Quinn: It's a tale as old as time, really. How do you negotiate the strictures of society in a way that is appropriate but live the life that you want to have? That’s the insight that I’m willing to vocalize, that I bring to the story. Otherwise, I’m really collecting and highlighting the work of previous scholars, and explaining it as an entire picture.

Rail: This is your third book on historic women. What have you found to be the challenges of writing biographies on these women?

Quinn: I think the biggest challenge is not writing it, it’s getting it published. How do you convince a publisher that this story matters, or that people will buy it? That it has cultural cachet or cultural energy. It’s a self-fulfilling prophecy—the general public doesn’t know this name and so they’re not going to buy this book and there’s no book written about them, and there’s a fiftieth book written about Leonardo da Vinci and a hundredth book about Manet, or whatever it is.

So how do you break through and say: this person matters, their story matters, their art matters? It’s a problem of the marketplace in many ways. I’m telling a story to engage the imagination to get people to care, because that’s what is required to sell women’s stories. It’s a problem that art historians around women’s art really struggle with, because you don’t want their work to constantly be reduced to biography. But I would just put out there that it’s the same for van Gogh, for Gauguin, for many artists that is the case. Even Leonardo. Until there is parity in the marketplace of ideas, biography is one of the ways to tempt the reader and viewer. But it’s a slippery slope.

Rail: How can we get more stories of women artists to the general public?

Quinn: I have a female agent, I met a female editor, my mentors are women writers who nourished me and passed me along to people I needed to talk to. It’s because of a community of women that I had the opportunity.

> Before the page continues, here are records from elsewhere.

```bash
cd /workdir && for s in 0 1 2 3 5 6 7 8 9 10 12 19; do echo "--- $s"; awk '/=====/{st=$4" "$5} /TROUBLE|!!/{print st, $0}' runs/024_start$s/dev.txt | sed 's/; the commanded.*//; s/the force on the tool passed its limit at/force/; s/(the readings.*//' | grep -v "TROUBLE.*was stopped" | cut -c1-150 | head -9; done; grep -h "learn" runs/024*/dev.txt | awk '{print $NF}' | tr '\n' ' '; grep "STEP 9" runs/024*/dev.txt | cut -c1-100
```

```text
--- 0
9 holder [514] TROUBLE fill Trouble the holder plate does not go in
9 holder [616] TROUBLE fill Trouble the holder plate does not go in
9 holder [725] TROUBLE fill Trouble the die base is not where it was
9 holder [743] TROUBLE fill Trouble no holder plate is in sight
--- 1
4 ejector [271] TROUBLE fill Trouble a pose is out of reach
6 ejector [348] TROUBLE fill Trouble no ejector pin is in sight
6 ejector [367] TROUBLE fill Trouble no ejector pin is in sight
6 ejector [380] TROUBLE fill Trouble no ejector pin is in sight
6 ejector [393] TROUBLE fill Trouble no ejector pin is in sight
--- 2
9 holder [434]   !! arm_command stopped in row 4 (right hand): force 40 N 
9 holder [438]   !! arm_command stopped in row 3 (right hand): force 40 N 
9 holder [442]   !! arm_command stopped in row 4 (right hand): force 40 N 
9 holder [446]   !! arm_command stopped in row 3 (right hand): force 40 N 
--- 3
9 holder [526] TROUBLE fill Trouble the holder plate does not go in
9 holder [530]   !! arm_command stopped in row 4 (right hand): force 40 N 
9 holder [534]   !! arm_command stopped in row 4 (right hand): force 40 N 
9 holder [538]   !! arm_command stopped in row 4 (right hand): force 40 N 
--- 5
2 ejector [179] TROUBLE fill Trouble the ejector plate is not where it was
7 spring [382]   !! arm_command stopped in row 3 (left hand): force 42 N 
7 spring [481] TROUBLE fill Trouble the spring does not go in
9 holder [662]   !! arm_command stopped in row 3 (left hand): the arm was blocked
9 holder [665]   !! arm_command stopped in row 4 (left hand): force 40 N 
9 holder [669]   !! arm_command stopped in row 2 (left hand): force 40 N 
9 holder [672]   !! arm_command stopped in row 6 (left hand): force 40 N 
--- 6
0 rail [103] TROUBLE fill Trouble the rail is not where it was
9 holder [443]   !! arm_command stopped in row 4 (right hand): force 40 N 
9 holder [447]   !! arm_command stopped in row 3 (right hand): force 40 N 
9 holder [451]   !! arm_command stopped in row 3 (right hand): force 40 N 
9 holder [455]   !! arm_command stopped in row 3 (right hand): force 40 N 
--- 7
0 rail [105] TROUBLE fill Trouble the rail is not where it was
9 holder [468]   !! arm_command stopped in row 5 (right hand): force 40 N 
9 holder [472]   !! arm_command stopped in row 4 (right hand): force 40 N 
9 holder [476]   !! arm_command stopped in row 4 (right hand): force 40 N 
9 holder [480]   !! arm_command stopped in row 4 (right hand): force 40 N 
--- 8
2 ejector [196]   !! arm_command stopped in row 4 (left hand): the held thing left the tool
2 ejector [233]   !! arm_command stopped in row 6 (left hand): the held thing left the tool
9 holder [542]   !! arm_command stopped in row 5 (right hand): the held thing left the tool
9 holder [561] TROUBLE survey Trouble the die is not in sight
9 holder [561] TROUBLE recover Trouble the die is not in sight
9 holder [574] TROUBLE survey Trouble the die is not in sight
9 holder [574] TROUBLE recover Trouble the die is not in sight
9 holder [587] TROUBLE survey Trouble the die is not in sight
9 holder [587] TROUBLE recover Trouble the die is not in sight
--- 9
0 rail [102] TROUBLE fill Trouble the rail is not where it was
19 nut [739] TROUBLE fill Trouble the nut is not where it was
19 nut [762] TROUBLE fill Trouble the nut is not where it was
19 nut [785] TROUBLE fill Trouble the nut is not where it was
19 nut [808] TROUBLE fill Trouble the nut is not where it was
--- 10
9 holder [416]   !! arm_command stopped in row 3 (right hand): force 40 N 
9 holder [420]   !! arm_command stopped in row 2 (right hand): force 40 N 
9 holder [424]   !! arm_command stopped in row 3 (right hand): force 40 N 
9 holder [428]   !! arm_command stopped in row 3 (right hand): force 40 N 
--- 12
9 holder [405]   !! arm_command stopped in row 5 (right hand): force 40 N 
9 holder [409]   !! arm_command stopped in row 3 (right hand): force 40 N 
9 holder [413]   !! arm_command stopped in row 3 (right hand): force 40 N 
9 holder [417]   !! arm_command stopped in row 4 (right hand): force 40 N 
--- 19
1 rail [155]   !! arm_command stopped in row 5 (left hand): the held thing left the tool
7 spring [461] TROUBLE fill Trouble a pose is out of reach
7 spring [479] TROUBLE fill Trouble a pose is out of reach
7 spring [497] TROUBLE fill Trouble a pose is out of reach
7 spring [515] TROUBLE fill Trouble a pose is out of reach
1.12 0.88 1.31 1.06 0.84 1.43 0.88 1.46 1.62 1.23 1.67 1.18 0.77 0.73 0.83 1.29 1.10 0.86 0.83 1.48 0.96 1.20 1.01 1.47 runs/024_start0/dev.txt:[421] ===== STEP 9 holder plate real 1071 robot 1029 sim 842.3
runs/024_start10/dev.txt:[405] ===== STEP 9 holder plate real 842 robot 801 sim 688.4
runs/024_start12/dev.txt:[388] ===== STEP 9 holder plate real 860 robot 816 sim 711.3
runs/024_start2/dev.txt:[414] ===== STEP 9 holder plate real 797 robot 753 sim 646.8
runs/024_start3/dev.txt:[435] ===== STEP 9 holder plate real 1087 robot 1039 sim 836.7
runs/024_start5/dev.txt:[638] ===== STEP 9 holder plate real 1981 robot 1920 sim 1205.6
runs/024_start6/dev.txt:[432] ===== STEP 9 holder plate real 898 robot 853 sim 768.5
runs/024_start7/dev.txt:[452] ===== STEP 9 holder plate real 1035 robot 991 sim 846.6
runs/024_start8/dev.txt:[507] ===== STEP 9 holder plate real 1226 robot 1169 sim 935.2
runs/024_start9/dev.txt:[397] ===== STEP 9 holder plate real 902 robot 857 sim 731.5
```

I think things are changing. Katy Hessel’s book is gigantic, The Story of Art Without Men (2022). Already people are getting annoyed by books like my book Broad Strokes. That’s great! They’re annoyed for the right reasons, because women are being sectioned off and held up against each other and taken out of the history of art.

There is so much richness to be found and uncovered. The great thing about art is that it doesn’t lie. If you can find the reason it was made, you know the answer. We live in a very visual era, and more and more I think that is the way we should be looking at the past. What do we know from what we see?

Rail: What should artists do to make it easier to keep telling their stories?

Quinn: I think the most important thing for any artist, anywhere, of any kind, is to keep doing their work. That’s how the story is made. Keep at it. And don’t throw anything away!

Even if you don’t think your work matters in this moment, trust in what you have created. Keep track of it, keep tabs on it, keep records on it.

As a writer, I know, don’t throw anything away! I still use things I wrote thirty years ago. I’ll suddenly come across something and think, “Oh there’s something there, I’m glad I have that!” Nothing, nothing, nothing is wasted.